No me gustan las fronteras. Representan la división y la exclusión. Señores de la guerra que en sus despachos trazaron una línea en un mapa y enviaron a gente a morir para mover una línea un metro allá o acá determinando quién es el bueno y quién no. Quién tiene derechos y quien no. No creo en ellas. Creo en personas buenas y malas. Que las hay. Menos que las buenas y más ruidosas, pero las hay. Y también creo que todos somos más o menos grises y no hay ángeles ni demonios. Adolph Hitler era un cariñoso amigo de sus perros y Teresa de Calcuta dejaba morir enfermos en su hospital por ser voluntad divina mientras ella se trataba en Houston.
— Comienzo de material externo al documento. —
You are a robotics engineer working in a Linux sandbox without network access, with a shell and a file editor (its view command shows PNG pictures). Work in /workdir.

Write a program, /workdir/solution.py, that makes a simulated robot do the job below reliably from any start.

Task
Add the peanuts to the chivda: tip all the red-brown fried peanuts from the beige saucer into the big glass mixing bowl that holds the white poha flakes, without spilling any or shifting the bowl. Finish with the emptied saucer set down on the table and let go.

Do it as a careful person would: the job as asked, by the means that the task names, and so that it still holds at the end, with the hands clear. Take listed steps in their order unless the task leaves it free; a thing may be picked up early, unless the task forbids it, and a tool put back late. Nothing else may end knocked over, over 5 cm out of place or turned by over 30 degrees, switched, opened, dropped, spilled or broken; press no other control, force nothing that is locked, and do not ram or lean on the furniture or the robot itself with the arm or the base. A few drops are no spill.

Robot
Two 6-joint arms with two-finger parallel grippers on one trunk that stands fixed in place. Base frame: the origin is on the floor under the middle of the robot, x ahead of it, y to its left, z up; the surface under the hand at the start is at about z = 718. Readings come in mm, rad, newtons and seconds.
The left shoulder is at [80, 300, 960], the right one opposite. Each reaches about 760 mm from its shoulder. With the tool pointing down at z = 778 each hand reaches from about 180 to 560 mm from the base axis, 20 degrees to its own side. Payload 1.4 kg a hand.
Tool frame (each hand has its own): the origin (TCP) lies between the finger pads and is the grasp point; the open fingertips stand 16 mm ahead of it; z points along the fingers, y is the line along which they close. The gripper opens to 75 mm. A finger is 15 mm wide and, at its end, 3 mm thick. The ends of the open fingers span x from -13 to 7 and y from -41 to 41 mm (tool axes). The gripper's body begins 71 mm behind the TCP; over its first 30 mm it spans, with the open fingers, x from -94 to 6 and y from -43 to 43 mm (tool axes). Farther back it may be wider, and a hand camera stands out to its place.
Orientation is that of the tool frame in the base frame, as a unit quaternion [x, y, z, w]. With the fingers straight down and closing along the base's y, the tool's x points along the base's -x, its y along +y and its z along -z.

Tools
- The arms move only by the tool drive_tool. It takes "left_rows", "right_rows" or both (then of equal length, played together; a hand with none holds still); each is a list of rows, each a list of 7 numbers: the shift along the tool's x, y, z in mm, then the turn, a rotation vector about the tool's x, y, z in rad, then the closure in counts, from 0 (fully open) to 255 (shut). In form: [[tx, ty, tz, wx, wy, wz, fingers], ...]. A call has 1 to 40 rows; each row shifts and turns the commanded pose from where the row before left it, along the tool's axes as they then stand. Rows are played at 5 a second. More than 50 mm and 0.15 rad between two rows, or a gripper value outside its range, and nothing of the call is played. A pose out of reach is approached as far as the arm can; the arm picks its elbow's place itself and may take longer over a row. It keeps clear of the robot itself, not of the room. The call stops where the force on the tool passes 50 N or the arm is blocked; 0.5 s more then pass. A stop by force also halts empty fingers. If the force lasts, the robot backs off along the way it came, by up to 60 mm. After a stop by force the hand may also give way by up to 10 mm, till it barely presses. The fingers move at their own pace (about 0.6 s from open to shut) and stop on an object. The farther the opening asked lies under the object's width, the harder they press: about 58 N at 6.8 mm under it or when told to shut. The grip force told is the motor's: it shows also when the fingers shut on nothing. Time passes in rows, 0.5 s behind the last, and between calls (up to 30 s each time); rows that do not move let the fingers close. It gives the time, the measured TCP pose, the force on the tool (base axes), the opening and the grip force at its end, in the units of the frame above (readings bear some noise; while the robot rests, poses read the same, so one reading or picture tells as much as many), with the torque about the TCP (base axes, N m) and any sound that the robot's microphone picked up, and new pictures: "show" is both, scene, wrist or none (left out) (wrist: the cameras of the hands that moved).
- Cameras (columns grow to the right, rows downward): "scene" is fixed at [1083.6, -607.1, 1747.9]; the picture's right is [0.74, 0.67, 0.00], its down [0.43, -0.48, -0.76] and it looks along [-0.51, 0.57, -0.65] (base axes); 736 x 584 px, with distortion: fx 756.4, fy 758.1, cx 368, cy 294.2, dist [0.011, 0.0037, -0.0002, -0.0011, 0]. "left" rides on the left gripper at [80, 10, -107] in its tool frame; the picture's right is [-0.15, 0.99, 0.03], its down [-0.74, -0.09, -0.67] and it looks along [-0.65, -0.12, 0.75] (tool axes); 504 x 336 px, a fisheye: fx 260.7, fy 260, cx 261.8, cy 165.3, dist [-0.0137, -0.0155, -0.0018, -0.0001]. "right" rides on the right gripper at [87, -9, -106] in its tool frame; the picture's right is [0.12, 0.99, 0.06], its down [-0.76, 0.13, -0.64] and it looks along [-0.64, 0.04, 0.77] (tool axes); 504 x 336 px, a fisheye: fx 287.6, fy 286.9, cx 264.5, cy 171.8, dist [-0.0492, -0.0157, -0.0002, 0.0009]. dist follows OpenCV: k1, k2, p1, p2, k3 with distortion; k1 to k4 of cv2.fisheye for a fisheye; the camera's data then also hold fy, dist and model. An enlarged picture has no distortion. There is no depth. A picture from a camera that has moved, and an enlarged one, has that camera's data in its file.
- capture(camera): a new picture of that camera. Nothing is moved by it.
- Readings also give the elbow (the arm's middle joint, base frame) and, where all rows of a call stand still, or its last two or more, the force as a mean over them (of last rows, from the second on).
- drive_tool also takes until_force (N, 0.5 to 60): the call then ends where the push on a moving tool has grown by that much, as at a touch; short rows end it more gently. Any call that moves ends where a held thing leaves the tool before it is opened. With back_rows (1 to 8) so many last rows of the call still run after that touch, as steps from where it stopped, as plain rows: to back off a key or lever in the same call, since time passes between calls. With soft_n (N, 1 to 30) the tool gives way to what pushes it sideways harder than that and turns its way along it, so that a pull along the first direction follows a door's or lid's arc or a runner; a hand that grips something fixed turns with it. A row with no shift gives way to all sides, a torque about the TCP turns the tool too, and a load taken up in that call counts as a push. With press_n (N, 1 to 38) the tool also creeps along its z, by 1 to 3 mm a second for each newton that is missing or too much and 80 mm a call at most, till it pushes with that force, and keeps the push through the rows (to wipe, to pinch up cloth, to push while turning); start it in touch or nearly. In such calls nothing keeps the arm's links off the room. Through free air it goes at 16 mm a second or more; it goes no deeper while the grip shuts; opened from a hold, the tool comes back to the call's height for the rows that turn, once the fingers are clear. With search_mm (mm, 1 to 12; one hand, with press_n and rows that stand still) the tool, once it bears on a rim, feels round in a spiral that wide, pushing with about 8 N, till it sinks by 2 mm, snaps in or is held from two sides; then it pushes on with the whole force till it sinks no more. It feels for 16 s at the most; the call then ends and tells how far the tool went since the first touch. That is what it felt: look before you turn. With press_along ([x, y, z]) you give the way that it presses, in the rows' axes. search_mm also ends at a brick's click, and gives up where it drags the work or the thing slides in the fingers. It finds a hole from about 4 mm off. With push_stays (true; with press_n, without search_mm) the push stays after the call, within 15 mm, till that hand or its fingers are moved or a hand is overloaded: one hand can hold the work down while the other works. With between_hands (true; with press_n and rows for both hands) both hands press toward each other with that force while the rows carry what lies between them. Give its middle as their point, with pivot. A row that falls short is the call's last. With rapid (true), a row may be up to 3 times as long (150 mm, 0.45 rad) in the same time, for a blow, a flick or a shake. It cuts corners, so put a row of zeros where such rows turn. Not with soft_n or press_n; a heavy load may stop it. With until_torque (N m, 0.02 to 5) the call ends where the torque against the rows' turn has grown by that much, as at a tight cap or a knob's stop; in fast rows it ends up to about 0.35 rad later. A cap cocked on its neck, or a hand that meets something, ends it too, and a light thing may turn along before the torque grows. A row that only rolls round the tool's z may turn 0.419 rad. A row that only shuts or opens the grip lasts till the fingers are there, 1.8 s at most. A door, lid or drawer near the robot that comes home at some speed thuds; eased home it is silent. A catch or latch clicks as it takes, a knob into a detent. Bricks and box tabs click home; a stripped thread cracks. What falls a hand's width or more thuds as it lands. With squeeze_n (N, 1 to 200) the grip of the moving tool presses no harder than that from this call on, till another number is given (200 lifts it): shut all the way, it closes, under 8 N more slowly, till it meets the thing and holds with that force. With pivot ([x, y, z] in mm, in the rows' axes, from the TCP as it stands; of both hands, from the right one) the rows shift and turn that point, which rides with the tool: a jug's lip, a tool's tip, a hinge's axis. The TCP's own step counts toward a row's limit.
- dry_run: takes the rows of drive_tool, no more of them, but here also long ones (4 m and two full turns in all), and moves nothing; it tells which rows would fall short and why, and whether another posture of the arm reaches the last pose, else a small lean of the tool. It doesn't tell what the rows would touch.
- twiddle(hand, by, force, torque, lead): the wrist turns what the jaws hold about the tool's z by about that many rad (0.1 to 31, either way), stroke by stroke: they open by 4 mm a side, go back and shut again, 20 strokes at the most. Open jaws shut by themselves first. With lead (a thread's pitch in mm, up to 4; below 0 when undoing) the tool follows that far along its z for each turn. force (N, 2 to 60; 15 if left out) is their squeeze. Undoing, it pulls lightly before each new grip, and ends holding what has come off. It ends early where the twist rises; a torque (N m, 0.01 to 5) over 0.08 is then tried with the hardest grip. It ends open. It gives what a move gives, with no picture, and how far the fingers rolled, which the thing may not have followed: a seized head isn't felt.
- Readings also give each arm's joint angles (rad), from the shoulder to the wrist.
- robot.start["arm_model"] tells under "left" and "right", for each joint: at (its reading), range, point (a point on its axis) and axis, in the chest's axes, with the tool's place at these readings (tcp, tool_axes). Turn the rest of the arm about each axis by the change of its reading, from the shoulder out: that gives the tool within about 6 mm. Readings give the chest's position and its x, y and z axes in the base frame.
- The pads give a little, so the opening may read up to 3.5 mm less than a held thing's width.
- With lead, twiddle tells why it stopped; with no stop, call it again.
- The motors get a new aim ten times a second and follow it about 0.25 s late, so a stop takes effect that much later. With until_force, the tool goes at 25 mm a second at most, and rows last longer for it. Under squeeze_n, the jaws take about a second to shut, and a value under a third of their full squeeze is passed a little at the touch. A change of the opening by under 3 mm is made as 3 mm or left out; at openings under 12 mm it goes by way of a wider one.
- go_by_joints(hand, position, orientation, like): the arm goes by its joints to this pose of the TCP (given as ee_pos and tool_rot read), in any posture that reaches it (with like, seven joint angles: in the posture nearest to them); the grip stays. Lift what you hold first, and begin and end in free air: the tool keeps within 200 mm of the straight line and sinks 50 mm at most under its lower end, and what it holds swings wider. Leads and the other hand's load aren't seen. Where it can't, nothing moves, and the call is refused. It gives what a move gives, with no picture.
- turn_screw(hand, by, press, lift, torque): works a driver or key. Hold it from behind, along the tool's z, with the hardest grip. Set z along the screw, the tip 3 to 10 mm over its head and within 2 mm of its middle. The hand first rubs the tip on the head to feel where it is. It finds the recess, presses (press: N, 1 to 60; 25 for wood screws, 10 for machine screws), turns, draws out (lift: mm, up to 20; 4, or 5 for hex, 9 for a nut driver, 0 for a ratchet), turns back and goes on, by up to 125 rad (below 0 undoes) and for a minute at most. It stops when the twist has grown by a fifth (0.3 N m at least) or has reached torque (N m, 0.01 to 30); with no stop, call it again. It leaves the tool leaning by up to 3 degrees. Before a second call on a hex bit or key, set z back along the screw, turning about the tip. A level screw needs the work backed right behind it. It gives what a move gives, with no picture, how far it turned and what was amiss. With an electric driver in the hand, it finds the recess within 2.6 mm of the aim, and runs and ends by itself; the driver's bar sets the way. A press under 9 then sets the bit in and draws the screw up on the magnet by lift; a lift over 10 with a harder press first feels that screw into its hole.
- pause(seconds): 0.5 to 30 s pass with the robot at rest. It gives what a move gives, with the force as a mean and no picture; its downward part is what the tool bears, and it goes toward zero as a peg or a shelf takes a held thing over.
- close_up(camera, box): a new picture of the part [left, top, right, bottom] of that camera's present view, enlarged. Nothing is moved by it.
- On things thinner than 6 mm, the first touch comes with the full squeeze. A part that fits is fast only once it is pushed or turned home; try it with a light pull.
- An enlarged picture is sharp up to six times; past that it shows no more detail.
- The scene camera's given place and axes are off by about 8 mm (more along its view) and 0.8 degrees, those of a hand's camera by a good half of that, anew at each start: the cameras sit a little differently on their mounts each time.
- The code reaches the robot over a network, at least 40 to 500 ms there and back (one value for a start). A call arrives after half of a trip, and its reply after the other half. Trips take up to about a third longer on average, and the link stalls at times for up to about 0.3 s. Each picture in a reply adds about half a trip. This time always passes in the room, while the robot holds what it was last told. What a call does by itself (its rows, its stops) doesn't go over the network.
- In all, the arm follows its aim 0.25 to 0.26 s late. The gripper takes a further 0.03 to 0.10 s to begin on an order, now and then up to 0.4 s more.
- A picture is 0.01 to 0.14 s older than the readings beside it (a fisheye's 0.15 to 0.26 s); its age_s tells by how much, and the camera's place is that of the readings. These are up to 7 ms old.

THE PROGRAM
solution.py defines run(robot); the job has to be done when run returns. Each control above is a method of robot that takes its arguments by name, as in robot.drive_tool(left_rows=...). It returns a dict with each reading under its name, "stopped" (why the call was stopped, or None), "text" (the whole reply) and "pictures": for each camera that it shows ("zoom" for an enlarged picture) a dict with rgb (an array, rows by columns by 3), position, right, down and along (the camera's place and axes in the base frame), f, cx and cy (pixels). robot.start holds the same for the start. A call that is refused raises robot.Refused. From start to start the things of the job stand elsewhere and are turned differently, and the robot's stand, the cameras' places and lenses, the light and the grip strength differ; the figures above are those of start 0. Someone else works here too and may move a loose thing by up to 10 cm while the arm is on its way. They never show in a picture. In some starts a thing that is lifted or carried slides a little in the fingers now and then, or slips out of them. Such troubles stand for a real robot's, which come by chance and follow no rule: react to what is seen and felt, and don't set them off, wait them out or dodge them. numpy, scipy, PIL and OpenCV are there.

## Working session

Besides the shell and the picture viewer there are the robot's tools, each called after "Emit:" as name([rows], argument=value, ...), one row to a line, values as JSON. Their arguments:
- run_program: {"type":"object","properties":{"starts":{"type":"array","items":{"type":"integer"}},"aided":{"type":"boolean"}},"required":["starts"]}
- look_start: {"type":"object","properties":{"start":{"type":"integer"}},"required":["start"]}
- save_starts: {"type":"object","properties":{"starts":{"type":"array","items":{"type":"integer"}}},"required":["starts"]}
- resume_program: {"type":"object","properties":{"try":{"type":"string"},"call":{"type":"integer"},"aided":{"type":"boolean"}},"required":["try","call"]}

Grises claros y grises oscuros.
Sin embargo las afronto con energía. Como el actor que va a una audición o el parado que tiene una entrevista de trabajo. Sé que a veces se trata una hora y otras veces de seis, así que voy preparado para que no me vean sucumbir sea la duración que sea.
Quizás sea esta mi forma de vengarme de la diferencia y la exclusión que representan para mí las fronteras.